About
Bradford
  HIV/AIDS
Articles
  Alternative
Therapies
  HIV/AIDS
Videos
  HIV/AIDS
Links
  HIV/AIDS
News

Introduction:
Positively Positive
- Living with HIV
  Out
About
HIV
  Resume/
Curriculum Vitae:
HIV / AIDS Involvements
  Biography   HIV/AIDS
News Archive
HIV/AIDS News Bradford McIntyre

HIV drugs lauded, but side effects severe

`Treatments have substantially
improved survival': Doctor


But some experience depression,
fatigue, damaged internal organs

Aug. 1, 2006
MOIRA WELSH
STAFF REPORTER/Toronto Star

HIV and AIDS cases in Canada slowly continue to rise, a fact that both alarms activists and offers some hope to doctors watching over the disease.

Dr. Frank Plummer, head of the federal government's Centre for Infectious Disease Prevention and Control, says the increase is due, in part, to the swelling numbers of infected people who are staying alive while taking new medication that fights the disease.

"HIV treatments have substantially improved the survival of those living with HIV," Plummer says. "Morbidity has gone down significantly. These drugs are really lifesavers."

But activists living with HIV have a vastly different reaction.

Louise Binder says the drugs that extend lives can also force people to endure some side effects so debilitating that some suffer from severe depression, commit suicide or die from kidney or liver failure.

"We don't have the same length of life as our peers and we still don't have the quality of life. Nowhere near it," Binder says.

Medication often causes problems such as intense nausea, fatigue, damaged internal organs, deeply sunken cheeks and large fat deposits on the back that resemble a buffalo's hump (called lipodystrophy).

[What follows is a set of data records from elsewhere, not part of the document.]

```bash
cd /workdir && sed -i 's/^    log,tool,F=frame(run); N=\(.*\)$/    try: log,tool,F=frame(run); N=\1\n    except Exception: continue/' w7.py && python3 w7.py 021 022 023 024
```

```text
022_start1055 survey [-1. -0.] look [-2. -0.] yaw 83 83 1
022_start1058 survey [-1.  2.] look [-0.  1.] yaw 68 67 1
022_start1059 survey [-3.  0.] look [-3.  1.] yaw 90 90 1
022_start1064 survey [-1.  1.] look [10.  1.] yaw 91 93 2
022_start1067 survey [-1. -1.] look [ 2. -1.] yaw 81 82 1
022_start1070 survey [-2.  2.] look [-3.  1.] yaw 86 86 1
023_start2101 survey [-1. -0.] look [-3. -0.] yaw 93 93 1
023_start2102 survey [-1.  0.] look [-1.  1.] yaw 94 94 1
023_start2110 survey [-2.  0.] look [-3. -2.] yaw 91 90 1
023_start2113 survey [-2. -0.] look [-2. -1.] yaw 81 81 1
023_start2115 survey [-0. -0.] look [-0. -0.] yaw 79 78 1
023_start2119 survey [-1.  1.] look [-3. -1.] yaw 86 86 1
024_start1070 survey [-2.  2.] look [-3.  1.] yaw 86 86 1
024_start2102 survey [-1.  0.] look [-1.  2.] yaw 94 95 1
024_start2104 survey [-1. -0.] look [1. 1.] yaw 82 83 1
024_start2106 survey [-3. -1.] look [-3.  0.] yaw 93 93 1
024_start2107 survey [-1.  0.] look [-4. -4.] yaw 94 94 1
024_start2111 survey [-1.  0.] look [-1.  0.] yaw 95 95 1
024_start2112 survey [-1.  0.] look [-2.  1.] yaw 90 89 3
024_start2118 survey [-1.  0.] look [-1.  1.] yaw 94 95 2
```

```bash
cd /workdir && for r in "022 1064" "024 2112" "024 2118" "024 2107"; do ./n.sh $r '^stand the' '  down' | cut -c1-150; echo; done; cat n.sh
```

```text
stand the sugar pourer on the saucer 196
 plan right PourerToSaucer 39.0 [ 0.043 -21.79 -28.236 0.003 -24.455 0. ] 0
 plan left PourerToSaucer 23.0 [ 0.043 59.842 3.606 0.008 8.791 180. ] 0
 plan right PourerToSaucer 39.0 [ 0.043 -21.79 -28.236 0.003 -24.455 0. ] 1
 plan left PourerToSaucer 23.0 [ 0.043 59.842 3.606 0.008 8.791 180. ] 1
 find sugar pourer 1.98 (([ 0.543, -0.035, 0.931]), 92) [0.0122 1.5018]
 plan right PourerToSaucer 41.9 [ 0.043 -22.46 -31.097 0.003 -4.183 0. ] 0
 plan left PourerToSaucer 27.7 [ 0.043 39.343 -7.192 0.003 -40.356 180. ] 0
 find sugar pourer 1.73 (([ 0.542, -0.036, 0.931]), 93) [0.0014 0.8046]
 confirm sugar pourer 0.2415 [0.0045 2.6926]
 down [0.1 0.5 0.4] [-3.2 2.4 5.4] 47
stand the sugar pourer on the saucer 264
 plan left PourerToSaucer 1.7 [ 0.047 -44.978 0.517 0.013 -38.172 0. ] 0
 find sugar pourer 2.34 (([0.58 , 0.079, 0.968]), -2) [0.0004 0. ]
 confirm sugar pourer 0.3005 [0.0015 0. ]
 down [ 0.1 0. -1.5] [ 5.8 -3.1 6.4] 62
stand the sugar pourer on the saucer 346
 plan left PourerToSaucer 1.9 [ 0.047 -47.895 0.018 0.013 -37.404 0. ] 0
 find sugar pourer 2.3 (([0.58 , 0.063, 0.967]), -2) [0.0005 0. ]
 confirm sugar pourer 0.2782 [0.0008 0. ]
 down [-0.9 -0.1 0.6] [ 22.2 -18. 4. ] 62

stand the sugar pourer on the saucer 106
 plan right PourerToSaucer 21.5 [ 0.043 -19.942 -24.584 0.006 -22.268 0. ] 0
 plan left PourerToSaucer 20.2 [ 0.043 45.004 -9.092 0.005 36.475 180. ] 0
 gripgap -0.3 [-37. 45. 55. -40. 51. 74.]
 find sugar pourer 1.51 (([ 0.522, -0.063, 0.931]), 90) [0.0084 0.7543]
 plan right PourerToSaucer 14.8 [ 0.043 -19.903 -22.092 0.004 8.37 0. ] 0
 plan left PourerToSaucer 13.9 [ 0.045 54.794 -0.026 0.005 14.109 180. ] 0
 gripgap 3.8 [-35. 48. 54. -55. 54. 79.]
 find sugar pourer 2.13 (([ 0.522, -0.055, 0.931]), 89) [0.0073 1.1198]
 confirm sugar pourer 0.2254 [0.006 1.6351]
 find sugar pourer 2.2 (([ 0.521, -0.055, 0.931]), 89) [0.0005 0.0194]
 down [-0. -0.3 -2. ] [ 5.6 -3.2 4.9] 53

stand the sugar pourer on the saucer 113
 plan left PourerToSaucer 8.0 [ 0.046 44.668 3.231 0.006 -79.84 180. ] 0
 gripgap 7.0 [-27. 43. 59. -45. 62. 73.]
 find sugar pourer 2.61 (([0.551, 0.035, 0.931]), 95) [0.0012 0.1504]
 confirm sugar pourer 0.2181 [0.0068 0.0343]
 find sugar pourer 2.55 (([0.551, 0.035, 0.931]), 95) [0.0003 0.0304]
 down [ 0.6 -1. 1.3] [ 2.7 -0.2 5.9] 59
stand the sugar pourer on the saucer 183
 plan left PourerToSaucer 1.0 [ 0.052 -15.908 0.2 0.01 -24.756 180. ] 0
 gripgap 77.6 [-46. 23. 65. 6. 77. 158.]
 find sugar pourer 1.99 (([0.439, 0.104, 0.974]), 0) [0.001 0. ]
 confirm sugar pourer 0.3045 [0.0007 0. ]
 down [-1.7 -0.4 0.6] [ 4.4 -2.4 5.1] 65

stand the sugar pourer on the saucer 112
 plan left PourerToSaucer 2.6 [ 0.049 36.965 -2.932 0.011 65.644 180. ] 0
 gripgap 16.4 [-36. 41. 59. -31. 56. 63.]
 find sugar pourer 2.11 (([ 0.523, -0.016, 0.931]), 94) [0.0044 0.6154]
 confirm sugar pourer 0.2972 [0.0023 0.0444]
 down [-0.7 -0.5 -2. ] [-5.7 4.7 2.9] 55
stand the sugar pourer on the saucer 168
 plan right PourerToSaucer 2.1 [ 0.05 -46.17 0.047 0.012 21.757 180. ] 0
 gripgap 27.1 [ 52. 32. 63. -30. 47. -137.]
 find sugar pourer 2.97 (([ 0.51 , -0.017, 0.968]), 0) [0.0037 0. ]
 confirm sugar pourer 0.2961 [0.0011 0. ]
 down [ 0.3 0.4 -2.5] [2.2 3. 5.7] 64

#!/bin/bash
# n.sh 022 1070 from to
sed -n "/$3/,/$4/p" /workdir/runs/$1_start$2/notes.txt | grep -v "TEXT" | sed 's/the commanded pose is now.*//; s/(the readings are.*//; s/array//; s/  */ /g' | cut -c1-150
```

"This is a prevention message," says Binder, a spokesperson for Voices of Positive Women. "Don't get the feeling that you can be as careless as you want to, and pop these pills and it will all be dandy. Taking these drugs is no picnic."

She says the side effects from her new medication have been so bad that she told her doctor she won't stay on it - even though she is aware there are few options. "I said `No ... I don't want to live this way.'"

________________________________

`I said `No ... I don't

want to live this way''

Louise Binder
, activist

_________________________________

Canada's most recent figures - for 2003 - show that 440 people died of HIV/AIDS that year. Ten years earlier, in 1993, 1,564 people died.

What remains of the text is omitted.